Yıllar sonra 2014 yılına gelindiğinde gördüğümüz tablo BOP projesinin çökme noktasında olduğudur ve Erdoğan’ın hayallerinin suya düşmesine ramak kalmış olmasıdır.

Bir yanda tehditlerle ilerleyen bir çözüm süreci diğer yanda bir dönem sıcak pozlar verdiği ve düşman olduğu,üstüne Şam’da namaz kılacağım diyerek açıkça düşmanlığını palazlandırdığı Beşşar Esad’ın başına sarılan terörizmi alt etmeye yaklaşmış olması, Irak’ta Türkmenlerin durumu, Mısır’da Mursi’nin devrilişi.
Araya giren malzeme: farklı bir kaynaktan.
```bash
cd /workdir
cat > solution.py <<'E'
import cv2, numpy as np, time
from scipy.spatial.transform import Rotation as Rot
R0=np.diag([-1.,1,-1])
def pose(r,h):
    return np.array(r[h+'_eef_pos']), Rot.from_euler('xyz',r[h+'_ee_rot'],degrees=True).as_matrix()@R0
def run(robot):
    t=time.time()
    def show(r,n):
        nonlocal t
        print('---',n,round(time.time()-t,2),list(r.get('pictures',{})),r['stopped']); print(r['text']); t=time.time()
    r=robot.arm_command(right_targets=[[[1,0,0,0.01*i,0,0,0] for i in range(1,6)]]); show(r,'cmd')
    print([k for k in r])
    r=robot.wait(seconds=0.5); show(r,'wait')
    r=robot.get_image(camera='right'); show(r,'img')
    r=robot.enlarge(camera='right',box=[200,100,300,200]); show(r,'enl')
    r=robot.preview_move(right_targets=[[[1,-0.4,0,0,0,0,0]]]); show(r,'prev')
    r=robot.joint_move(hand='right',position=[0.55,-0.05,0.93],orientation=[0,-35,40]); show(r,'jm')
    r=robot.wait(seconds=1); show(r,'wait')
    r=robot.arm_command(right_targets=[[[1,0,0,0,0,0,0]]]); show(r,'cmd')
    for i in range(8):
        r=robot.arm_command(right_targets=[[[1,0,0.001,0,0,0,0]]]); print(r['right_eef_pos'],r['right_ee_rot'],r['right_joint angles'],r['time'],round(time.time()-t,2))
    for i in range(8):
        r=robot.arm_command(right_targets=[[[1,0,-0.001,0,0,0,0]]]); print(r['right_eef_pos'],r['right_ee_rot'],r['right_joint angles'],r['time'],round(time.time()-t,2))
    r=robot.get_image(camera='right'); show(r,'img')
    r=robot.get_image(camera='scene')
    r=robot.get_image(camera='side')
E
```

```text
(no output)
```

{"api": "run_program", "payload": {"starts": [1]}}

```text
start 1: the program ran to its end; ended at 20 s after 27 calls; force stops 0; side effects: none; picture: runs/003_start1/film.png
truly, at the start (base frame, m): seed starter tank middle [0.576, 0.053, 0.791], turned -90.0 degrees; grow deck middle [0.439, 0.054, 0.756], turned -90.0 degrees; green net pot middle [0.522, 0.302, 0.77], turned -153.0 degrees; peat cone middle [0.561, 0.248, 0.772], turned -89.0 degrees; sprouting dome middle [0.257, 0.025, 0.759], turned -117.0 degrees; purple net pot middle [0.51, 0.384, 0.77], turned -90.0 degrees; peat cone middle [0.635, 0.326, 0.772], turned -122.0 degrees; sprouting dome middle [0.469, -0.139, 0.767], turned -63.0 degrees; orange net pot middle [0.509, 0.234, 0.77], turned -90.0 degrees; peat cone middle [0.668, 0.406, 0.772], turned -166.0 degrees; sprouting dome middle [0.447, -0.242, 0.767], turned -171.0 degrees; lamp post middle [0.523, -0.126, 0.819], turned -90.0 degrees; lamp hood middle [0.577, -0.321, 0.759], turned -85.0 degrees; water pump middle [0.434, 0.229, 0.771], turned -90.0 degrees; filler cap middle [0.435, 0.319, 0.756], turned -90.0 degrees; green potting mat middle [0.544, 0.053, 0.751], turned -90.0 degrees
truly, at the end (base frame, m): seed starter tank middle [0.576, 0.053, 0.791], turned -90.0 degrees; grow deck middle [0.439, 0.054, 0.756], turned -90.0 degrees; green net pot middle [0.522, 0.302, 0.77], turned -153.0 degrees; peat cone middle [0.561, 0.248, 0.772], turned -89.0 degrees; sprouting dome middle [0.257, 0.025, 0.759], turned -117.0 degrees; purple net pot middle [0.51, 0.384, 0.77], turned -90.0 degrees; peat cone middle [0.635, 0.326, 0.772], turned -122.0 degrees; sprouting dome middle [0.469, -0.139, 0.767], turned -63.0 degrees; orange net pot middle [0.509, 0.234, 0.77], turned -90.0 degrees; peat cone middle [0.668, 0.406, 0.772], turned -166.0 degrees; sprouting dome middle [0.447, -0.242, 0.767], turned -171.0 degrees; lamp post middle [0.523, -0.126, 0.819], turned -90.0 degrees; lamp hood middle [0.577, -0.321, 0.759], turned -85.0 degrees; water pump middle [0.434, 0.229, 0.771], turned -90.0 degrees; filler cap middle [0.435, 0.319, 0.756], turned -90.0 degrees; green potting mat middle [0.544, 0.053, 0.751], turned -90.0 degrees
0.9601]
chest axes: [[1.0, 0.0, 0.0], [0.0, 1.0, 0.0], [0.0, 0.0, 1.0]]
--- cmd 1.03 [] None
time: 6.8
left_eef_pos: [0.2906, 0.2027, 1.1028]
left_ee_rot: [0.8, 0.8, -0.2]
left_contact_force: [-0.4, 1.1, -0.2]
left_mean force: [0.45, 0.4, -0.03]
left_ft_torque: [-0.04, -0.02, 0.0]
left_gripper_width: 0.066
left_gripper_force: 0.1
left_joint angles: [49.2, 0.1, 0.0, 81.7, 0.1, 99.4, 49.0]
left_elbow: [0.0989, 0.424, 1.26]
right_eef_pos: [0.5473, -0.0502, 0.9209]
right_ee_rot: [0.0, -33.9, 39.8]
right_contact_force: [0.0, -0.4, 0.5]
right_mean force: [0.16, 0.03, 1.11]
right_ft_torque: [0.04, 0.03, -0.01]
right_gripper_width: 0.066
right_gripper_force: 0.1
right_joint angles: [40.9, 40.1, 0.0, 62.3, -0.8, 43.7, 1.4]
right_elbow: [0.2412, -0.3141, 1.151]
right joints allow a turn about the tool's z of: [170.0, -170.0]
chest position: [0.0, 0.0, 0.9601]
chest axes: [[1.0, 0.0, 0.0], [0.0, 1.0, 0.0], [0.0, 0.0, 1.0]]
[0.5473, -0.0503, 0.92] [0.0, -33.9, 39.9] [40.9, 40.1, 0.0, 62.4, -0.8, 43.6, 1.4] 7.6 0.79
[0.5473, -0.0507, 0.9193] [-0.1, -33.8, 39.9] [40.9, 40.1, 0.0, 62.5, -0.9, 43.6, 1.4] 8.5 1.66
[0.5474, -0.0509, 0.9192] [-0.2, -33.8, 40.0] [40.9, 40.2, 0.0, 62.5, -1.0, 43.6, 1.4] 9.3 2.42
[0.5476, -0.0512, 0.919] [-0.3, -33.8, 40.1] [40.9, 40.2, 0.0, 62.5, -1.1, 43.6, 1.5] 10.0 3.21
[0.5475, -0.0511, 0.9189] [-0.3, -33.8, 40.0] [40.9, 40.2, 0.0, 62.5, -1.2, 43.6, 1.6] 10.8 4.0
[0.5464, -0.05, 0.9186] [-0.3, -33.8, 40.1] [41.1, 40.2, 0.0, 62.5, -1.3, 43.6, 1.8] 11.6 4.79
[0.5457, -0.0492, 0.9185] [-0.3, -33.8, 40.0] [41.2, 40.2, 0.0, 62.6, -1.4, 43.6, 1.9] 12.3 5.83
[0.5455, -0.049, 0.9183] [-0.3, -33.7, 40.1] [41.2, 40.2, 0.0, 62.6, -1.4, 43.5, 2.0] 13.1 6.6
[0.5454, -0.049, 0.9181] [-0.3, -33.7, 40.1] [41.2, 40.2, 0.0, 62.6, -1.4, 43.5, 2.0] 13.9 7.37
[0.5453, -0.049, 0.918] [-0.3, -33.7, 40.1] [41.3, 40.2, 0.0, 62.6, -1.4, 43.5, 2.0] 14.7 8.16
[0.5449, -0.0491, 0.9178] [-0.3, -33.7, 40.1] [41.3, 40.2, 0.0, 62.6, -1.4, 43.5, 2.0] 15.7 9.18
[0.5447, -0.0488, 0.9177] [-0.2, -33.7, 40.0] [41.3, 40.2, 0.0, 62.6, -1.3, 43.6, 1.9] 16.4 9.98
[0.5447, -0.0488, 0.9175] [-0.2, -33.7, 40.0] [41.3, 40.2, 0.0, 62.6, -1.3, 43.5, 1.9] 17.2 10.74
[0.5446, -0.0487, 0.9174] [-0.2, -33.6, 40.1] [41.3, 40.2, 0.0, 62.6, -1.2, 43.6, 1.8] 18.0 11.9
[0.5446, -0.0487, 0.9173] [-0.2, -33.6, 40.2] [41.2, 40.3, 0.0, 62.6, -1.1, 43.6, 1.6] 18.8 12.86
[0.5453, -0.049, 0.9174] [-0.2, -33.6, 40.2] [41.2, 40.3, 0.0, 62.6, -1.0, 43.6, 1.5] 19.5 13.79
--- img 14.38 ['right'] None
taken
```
Bu noktaya gelirken ABD-İsrail ve her zaman sözünü ettiği tüm dış mihrakların deyim yerindeyse gazlamalarına maruz kalan Türkiye terörizme finansman sağlayan ve silah taşıyan bir ülke haline geldi.

Irak Şam İslam Devleti tesadüf değildir. El-Nusra, Özgür(!) Suriye Ordusu tesadüf değildir.

Ve baharlar geldi geçti Arap coğrafyası çok baharlar gördü ve neticede durum Beşar’ın ve Tahrir’in lehine dönmüştür.

İran da tabloyu lehine çevirebilmiştir. Adı ile yanyana gelmeyecek olan ABD ile görüşmelere başlamış ve Ruhani yönetiminde ambargoları kaldırma yolunda adımlar atılmıştır..

Suriye’de planları tutmayan bu şebekeler Irak’ta İsrail’in yancısı Barzani’yi açıkça desteklediler.

“Kardeşimdir Barzani” derken Türkmenleri görmediler.Çünkü rantın yolu Türkmenlerden geçmiyordu.

Filistin günlerdir haykırıyor.

Açıklamalarla geçiştiriliyor.
16 yaşında siyonizmin askerlerine kurban giden Ebu Hudeyr’in babası “Oğlumun kanı karşılığında Filistin’in özgürlüğünü istiyorum”diyor. Ağlayan kimseyi ortalıkta göremedik maalesef…

Birileri Gazze’ye gitmek bir yana İsrail’e karşı direnişler vermiş ve 2006’da Lübnan’da savaşmış bir politik yapıya “Hizbuşşeytan”diyecek kadar realite yoksunu kalıyor.. (!)

Türkiye İsrail’e vaad edilen kutsal toprakları aslında birer birer kendi gerçekleştiriyor. ABD- ve İsrail etkisiyle bugün komşusuna, kendi öz Türkmeneline düşman olan bir ülke düşünün;

Katar ve Suud parasına tamah eden bir ülke düşünün…

Maalesef  bu artık Türkiye’dir.

Işığın bu topraklardan doğması dileğiyle.